Sustainability is about building an economy that is at once durable and responsive to the triple bottom line, nurturing people, planet and profit alike. What is exciting about focusing on neighborhood sustainability is that there are practical strategies that provide especially robust triple bottom line convergence.
Sustainable neighborhoods feature housing choices to meet the needs of the full spectrum of residents and workers along with convenient access to shopping, jobs and places to play. A common feature of all sustainable neighborhoods is that they are highly walkable and bikeable. This is as true for a small farmworker hamlet as it is for a suburban or urban setting. In a metropolitan setting, access to transit is important too.

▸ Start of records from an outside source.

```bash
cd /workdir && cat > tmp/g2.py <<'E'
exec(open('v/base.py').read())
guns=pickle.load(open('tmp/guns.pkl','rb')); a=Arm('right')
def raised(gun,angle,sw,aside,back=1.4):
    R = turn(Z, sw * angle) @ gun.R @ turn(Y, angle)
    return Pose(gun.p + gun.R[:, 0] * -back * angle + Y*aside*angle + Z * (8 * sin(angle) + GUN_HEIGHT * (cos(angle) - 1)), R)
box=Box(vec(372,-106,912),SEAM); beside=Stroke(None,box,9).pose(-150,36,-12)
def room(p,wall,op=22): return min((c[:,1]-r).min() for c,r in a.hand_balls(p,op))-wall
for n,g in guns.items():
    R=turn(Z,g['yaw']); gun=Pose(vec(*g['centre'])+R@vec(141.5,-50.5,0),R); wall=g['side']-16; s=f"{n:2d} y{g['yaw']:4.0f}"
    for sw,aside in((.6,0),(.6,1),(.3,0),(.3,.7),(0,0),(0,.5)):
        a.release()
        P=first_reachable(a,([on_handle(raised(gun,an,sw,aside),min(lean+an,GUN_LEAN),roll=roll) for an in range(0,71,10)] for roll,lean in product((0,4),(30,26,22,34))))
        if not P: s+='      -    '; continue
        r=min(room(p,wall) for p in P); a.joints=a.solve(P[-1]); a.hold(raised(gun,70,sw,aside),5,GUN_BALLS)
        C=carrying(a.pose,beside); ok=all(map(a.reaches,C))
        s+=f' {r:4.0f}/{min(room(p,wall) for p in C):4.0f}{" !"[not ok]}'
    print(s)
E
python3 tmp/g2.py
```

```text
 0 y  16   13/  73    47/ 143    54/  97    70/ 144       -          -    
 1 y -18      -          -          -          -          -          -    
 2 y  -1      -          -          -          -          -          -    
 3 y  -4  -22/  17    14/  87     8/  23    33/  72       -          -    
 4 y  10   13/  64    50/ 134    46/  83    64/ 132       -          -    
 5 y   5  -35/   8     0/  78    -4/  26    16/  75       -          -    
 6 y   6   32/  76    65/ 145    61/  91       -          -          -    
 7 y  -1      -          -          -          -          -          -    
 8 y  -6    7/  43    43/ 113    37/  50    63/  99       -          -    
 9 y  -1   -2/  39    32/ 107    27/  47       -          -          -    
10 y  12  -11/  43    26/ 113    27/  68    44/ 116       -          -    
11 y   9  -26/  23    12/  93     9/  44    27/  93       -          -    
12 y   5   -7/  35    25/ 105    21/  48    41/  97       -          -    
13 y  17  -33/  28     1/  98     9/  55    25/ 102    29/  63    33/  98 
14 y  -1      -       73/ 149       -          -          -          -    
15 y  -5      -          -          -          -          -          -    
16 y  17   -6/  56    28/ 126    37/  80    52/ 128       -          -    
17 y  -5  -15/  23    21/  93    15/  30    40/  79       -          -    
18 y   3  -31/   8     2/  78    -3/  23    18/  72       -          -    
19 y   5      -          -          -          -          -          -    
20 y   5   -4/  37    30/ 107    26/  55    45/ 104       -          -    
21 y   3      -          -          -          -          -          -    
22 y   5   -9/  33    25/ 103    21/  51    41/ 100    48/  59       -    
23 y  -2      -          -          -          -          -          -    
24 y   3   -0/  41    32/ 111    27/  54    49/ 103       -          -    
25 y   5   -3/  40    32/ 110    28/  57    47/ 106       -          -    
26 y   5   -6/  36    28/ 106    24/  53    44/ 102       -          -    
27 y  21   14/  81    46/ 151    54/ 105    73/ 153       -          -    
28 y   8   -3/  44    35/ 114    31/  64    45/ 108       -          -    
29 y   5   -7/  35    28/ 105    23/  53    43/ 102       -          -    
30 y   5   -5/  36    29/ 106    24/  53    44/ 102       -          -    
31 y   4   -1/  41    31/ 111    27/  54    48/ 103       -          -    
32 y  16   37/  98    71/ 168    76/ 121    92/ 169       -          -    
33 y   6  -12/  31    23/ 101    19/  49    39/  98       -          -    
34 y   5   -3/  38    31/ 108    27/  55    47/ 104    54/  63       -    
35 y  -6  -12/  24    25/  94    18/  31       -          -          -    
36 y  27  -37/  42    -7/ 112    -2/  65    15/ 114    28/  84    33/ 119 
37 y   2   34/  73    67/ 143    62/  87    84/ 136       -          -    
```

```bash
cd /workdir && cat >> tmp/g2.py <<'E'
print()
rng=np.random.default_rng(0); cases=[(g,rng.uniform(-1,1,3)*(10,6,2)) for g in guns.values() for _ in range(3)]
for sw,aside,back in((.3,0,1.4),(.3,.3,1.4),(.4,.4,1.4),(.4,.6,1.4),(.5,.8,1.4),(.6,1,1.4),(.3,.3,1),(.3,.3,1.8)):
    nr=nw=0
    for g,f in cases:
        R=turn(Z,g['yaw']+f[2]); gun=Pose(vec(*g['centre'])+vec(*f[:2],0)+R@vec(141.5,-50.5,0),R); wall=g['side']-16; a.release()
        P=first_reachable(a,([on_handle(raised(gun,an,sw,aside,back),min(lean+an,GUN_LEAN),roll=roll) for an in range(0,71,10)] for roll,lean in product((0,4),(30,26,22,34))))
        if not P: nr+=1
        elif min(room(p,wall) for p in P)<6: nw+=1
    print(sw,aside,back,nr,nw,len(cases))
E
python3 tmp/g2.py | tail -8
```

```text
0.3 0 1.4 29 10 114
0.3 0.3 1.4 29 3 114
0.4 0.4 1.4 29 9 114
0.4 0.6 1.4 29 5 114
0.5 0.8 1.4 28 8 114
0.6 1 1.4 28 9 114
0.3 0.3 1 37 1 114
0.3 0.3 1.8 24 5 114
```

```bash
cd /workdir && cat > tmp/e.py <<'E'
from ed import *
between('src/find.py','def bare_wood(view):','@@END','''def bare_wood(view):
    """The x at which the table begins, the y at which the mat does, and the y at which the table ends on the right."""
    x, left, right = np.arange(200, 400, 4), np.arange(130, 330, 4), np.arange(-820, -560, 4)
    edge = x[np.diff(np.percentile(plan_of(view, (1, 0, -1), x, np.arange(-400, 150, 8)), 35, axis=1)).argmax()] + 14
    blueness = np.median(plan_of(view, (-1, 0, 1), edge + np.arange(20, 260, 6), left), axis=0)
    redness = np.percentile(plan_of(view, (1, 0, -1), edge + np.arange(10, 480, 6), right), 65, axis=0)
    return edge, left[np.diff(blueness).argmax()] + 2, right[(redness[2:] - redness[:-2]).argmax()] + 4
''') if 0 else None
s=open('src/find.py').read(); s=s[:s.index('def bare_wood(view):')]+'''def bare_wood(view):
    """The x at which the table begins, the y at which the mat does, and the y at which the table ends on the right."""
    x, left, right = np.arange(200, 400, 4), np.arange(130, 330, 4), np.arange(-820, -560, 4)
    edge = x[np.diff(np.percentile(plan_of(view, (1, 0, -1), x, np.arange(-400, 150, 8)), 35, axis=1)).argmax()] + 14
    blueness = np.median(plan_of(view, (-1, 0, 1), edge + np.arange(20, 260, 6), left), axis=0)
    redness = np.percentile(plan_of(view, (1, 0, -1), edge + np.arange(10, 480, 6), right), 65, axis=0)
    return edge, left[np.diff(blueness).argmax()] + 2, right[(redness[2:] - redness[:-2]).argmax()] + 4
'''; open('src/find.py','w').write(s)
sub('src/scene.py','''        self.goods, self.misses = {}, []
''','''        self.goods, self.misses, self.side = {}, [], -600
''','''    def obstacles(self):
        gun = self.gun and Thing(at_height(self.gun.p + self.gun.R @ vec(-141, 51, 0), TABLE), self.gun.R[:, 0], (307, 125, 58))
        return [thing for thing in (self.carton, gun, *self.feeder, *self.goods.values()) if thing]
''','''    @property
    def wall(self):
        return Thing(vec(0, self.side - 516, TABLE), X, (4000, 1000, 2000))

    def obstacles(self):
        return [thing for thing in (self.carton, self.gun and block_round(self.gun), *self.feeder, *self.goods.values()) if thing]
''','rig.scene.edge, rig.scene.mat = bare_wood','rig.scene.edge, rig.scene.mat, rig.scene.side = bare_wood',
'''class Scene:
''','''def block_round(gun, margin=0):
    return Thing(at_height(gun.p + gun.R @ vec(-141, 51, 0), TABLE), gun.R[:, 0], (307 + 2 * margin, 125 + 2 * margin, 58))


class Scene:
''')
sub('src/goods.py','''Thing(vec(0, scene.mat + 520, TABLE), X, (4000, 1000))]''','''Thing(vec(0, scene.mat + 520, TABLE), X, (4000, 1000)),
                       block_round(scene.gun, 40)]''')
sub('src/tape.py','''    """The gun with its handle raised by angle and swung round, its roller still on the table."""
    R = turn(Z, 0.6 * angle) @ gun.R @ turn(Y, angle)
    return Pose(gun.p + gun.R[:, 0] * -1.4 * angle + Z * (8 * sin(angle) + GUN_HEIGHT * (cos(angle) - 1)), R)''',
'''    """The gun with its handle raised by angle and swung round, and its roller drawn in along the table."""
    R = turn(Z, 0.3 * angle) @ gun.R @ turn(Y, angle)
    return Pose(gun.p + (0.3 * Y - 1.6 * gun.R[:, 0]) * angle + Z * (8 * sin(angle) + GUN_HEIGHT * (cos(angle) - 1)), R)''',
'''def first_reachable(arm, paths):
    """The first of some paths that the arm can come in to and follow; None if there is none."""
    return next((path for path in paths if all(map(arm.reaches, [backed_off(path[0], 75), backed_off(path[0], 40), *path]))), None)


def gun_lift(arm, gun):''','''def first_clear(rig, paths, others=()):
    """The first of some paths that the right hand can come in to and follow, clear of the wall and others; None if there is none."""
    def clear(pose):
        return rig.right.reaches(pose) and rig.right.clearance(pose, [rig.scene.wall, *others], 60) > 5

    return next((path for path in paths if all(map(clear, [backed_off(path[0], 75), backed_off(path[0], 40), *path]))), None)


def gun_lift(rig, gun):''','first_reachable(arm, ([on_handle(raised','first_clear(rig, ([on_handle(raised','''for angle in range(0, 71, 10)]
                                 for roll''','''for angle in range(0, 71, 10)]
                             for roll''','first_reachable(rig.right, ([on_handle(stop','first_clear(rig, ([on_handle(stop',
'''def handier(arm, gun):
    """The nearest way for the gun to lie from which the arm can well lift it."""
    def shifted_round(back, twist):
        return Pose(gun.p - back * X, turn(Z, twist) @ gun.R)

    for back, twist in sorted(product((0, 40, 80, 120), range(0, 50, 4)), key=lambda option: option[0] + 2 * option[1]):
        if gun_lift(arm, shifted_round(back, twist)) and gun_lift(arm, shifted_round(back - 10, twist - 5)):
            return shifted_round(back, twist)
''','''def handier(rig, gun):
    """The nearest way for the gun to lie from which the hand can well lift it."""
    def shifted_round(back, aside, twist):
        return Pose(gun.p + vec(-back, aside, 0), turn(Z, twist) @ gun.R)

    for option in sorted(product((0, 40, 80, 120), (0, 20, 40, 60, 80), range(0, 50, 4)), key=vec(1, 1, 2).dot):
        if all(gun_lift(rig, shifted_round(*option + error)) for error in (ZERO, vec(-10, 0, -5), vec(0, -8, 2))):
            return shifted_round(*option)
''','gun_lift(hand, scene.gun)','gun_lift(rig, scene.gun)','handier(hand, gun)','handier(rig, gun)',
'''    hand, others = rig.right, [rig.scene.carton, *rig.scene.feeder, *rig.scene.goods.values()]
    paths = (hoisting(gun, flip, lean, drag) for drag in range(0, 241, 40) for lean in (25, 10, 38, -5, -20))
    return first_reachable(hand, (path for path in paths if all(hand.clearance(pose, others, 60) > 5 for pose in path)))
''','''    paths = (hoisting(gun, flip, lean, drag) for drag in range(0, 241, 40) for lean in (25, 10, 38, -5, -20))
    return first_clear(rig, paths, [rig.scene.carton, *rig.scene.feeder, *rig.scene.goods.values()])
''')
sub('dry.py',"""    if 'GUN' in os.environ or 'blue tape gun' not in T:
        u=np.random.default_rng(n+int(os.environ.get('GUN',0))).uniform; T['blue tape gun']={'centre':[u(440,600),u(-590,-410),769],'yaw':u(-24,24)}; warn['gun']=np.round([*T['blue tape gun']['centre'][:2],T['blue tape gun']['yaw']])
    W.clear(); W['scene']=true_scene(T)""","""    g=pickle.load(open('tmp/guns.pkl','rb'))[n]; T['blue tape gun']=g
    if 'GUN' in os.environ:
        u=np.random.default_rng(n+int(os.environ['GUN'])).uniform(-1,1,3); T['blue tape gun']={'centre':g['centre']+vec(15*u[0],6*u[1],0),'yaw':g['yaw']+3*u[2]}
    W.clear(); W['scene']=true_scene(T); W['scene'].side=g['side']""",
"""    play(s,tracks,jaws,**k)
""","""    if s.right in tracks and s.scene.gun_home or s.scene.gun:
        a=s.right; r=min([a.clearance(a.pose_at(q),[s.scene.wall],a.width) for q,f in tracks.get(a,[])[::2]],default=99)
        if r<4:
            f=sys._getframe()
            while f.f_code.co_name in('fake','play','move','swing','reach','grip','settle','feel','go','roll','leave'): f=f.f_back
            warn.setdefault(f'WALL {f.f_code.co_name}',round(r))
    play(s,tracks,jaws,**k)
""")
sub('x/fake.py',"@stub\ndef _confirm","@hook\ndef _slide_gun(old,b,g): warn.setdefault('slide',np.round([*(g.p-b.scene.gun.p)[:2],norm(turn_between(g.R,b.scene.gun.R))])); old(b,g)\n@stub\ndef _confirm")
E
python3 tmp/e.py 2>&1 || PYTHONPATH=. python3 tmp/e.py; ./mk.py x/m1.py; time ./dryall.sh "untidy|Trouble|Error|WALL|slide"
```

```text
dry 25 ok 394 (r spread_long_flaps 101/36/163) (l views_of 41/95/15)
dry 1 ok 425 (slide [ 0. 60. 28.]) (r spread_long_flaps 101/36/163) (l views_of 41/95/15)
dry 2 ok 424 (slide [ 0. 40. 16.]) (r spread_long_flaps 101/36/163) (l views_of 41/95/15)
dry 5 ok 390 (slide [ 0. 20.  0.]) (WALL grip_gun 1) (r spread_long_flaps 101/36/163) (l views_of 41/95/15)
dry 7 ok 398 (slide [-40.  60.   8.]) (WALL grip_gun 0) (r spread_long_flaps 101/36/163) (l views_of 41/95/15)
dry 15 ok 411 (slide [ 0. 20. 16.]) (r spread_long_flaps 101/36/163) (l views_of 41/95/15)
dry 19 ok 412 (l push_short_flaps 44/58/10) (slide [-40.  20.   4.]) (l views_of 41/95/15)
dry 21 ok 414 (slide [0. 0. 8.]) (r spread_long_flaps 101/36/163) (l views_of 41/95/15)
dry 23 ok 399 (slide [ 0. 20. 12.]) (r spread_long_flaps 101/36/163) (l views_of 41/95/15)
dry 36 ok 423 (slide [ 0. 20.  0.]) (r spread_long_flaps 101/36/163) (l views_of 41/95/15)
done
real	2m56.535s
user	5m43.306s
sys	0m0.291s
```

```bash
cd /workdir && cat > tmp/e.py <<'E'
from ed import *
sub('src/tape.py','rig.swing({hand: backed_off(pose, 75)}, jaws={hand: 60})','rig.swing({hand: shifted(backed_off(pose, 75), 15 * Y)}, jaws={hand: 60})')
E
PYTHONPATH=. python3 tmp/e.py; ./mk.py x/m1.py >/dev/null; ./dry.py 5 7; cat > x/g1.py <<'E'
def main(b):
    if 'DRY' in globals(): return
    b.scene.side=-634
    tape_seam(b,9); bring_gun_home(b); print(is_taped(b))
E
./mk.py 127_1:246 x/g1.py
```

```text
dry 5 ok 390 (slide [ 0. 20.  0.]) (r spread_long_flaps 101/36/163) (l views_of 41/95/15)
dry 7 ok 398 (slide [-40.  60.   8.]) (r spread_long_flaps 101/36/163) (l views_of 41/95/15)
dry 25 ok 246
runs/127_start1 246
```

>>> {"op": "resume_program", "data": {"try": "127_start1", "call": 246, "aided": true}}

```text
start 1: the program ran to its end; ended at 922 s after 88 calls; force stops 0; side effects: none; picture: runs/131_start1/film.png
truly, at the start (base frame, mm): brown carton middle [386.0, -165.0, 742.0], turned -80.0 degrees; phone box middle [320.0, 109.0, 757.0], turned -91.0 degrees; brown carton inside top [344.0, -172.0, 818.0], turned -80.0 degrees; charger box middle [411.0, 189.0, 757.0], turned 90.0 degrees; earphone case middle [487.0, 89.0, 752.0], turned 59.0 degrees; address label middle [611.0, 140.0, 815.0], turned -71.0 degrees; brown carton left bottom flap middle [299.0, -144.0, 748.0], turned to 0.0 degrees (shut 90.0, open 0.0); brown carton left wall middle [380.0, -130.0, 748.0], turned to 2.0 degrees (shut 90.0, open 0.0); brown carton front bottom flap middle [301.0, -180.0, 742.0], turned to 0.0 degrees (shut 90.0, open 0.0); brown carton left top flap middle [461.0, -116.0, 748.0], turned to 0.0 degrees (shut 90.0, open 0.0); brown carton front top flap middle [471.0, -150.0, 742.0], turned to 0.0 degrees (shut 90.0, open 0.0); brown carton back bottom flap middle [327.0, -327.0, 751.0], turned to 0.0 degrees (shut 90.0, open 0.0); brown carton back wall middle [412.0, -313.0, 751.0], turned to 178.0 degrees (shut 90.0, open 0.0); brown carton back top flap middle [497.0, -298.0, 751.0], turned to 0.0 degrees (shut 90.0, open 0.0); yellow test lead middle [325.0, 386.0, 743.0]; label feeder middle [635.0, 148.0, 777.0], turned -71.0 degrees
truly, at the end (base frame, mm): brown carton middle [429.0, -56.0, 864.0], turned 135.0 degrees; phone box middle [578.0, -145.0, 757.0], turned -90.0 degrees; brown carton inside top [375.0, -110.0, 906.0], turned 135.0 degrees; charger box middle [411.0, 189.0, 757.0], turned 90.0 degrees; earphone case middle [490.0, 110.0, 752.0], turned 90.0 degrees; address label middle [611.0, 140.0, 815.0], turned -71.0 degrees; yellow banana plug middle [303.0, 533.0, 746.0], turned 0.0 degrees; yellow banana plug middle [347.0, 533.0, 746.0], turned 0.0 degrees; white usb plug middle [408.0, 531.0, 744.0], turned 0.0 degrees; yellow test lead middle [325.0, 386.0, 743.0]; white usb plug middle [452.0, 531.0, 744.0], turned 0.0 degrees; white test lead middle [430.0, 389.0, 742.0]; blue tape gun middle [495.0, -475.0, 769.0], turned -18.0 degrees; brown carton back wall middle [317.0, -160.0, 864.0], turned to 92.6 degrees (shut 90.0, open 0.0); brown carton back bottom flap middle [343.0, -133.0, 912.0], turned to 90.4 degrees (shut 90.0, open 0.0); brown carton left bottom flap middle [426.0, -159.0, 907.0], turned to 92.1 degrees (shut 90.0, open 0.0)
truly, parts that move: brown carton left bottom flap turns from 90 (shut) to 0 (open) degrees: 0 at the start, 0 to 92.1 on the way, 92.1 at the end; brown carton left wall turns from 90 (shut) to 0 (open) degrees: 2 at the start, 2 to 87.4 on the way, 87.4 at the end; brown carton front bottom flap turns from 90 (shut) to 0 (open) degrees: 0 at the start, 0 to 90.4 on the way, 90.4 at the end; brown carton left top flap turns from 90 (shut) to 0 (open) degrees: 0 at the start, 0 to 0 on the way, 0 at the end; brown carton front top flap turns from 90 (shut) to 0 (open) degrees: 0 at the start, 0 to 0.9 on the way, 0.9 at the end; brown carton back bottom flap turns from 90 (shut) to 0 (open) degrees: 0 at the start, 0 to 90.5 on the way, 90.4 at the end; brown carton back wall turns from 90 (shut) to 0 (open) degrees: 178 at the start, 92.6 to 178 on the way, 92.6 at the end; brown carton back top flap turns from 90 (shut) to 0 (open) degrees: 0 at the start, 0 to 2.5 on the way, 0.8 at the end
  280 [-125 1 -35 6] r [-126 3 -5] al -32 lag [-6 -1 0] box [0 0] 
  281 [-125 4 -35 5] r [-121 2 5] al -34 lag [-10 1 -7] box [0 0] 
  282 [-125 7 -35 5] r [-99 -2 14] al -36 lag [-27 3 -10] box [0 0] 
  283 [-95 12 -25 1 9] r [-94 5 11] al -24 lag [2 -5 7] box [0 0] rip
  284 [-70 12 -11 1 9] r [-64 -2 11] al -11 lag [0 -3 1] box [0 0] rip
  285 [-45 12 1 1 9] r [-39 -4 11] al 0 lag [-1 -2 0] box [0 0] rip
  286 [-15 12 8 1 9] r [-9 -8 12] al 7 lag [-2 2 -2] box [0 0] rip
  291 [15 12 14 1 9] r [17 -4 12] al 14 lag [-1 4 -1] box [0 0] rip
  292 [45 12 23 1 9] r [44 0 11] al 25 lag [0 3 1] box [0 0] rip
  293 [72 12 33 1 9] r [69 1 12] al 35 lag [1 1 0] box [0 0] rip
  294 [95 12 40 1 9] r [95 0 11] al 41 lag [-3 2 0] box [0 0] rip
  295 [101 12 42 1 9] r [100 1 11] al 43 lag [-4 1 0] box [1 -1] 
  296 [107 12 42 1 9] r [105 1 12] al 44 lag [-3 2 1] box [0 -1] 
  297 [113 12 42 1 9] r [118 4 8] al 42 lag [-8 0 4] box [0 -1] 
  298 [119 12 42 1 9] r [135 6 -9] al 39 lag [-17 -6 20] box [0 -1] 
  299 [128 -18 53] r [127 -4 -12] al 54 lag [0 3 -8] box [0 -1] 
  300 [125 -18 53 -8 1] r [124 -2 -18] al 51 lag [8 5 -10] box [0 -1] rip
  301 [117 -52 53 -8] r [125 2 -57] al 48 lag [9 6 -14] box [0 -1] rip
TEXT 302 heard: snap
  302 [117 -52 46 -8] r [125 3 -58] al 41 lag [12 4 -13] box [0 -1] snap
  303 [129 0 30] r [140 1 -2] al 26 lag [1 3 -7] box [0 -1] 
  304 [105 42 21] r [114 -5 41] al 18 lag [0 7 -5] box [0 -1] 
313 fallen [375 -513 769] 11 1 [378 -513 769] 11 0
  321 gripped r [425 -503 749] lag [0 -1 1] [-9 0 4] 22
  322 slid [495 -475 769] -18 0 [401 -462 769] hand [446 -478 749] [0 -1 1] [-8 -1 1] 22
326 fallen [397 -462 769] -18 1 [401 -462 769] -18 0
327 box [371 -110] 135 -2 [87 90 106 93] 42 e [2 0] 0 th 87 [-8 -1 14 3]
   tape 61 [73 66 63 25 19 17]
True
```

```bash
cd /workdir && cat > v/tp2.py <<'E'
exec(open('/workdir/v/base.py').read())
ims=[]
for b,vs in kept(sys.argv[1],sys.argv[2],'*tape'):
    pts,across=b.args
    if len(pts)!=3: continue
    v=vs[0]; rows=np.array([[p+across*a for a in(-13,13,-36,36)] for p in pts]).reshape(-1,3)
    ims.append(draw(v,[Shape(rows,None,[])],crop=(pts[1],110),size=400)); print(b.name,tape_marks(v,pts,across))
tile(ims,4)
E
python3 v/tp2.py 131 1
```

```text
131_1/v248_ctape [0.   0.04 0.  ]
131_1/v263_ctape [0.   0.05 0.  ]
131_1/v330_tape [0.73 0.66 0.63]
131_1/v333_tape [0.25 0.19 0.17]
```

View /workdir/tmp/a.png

The benefits of sustainable neighborhood development include lower local public service costs, stronger local and regional economies, a healthier environment and greater access to jobs and housing in high opportunity areas for lower income residents, a key to providing upward mobility and tackling inequality.
Fitting more housing, jobs, shopping and recreational uses close together is key both to saving land and to providing the kind of convenience that makes neighborhoods walkable and minimizes transportation impacts. This requires supportive zoning which is often difficult to secure as many residents fear “density’ in their neighborhood. But with good design, new development can make communities better places to live. Attention to detail is the deciding factor. That is why LEED for Neighborhood Development provides more that 1/3 of its points for neighborhood pattern and design. The rewards for getting it right are neighborhoods that allow all of us to lead safer, healthier, more productive lives.

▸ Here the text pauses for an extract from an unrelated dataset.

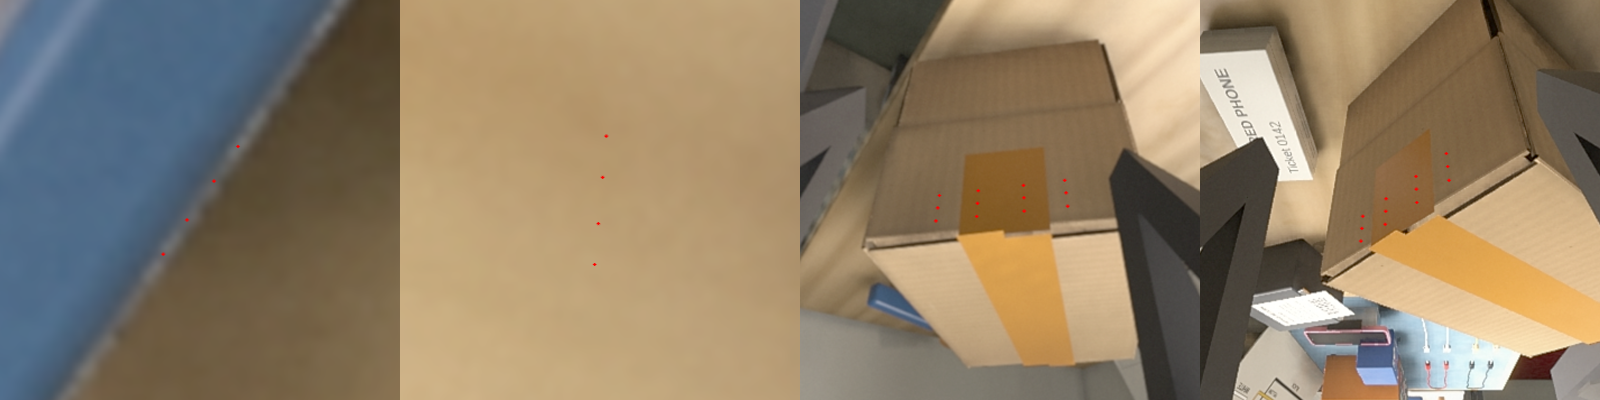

Defining sustainable neighborhoods is a complex endeavor. Two systems we find especially helpful are:
LEED ND is a collaborative project of the US Green Building Council, the Natural Resources Defense Council and the Congress for a New Urbanism. It is the standard bearer for measuring neighborhood sustainability and is the most comprehensive of such standards. LEED-ND integrates the principles of new urbanism, green building, and smart growth into the first national standard for neighborhood design, expanding LEED's scope beyond individual buildings to a more holistic concern about the context of those buildings.
GREEN TRIP is a standard developed by Transform, a group that works on transportation and land use policy headquartered in the San Francisco Bay Area. It lacks many of the design criteria that make LEED ND so useful, but focuses on a few key strategies that are especially effective for sites located on the transit back bone of a relatively transit oriented metropolitan area. This standard places a heavy emphasis on transportation demand management strategies, as for instance providing long term transit passes to all residents of Green Trips certified residential projects and limits on off street parking.